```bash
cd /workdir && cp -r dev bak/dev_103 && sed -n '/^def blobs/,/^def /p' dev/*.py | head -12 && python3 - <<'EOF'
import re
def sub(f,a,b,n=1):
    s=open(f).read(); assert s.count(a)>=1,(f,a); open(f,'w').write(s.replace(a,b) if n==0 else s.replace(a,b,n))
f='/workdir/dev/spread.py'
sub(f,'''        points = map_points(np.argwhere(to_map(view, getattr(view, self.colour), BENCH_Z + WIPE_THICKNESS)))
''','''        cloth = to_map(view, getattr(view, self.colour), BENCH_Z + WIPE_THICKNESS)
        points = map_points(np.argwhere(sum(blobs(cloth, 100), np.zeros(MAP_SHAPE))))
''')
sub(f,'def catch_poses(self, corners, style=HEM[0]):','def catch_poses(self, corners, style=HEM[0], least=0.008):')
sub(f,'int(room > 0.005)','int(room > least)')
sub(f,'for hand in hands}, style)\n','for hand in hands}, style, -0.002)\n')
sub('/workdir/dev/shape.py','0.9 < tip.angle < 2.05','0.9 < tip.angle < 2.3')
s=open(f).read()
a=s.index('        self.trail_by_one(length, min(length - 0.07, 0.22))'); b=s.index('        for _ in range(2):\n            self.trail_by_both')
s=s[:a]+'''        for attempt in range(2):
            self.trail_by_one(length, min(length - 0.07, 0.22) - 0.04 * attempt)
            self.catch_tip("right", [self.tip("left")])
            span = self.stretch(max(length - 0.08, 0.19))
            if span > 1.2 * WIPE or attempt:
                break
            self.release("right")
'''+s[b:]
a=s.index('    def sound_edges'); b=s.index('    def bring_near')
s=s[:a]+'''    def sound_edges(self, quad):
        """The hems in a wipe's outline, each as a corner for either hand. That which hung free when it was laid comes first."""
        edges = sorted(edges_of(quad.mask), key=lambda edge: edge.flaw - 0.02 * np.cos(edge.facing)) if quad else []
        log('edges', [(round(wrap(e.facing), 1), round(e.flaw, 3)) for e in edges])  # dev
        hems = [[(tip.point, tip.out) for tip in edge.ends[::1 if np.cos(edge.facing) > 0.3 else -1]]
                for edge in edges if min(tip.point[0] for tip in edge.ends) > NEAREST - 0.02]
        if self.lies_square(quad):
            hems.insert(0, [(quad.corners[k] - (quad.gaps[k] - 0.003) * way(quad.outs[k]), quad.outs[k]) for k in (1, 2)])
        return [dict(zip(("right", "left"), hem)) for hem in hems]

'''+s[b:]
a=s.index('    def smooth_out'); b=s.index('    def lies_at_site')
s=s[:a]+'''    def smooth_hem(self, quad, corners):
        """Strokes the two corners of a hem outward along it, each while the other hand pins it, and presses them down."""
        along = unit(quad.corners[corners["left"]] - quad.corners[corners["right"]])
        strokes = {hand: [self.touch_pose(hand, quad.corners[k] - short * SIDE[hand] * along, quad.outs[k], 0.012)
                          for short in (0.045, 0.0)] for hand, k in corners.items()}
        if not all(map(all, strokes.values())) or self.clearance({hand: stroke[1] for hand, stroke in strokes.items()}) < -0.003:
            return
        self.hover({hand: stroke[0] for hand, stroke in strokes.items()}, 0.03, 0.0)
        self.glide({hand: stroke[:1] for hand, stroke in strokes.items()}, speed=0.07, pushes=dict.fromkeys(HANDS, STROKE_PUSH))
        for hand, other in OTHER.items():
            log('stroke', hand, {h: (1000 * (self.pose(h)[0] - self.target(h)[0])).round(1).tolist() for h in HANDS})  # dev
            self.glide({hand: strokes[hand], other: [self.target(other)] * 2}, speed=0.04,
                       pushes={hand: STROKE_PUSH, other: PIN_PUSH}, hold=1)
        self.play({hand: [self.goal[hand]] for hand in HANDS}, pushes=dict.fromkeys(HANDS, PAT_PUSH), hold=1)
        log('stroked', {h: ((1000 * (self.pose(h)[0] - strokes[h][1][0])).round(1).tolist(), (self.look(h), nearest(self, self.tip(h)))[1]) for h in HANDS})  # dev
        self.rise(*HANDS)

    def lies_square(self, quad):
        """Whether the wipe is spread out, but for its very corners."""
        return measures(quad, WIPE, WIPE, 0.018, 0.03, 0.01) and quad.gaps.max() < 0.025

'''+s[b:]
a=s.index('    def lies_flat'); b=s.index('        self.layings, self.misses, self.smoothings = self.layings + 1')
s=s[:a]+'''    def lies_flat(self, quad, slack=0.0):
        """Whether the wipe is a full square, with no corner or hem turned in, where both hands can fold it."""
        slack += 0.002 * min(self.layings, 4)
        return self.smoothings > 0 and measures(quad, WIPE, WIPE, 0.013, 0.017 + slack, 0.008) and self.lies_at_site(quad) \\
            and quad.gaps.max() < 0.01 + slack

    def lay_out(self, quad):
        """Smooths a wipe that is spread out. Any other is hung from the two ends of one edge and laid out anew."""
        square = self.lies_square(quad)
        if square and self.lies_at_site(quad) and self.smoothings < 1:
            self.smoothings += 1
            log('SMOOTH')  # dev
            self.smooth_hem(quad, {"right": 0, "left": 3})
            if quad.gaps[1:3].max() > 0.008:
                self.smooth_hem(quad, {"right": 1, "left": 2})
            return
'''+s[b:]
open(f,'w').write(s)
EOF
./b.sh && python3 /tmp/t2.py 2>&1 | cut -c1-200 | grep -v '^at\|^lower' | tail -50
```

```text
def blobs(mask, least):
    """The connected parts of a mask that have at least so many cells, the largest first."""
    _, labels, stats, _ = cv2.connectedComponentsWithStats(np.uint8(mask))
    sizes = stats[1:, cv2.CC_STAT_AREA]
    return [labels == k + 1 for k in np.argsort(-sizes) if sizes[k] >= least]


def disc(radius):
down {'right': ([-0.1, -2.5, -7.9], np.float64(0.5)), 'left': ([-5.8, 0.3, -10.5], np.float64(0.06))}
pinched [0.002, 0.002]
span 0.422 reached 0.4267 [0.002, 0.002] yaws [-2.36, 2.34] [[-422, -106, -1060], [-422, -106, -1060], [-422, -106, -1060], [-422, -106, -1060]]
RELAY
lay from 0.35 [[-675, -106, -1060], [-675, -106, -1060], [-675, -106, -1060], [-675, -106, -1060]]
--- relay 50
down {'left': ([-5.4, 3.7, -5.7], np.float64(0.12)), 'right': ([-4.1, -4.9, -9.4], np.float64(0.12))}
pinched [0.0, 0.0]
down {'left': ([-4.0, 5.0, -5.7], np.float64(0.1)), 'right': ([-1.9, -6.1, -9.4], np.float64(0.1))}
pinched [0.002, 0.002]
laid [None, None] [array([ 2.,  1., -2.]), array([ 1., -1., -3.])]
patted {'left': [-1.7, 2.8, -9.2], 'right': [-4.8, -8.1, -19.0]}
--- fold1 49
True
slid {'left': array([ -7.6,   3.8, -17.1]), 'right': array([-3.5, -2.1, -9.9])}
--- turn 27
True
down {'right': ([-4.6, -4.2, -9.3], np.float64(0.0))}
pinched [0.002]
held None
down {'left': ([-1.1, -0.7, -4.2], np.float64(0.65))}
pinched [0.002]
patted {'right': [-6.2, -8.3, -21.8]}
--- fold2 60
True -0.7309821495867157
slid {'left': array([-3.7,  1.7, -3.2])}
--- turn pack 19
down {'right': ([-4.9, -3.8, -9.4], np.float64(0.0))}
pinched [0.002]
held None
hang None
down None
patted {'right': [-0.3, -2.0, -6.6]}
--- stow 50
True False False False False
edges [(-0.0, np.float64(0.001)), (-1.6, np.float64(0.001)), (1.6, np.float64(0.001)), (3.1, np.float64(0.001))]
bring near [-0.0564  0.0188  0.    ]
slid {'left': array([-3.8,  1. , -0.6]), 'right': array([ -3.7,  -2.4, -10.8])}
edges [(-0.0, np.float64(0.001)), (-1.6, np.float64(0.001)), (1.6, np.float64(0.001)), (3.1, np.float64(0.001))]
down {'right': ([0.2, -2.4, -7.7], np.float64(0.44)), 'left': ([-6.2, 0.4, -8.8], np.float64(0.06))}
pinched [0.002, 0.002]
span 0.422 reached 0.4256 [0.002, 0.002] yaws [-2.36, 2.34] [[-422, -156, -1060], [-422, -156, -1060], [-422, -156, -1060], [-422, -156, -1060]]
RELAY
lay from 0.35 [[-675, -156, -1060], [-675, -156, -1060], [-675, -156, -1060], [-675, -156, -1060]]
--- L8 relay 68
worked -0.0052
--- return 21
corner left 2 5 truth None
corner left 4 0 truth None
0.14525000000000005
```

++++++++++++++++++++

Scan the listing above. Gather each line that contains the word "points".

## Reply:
sub(f,'''        points = map_points(np.argwhere(to_map(view, getattr(view, self.colour), BENCH_Z + WIPE_THICKNESS)))
        points = map_points(np.argwhere(sum(blobs(cloth, 100), np.zeros(MAP_SHAPE))))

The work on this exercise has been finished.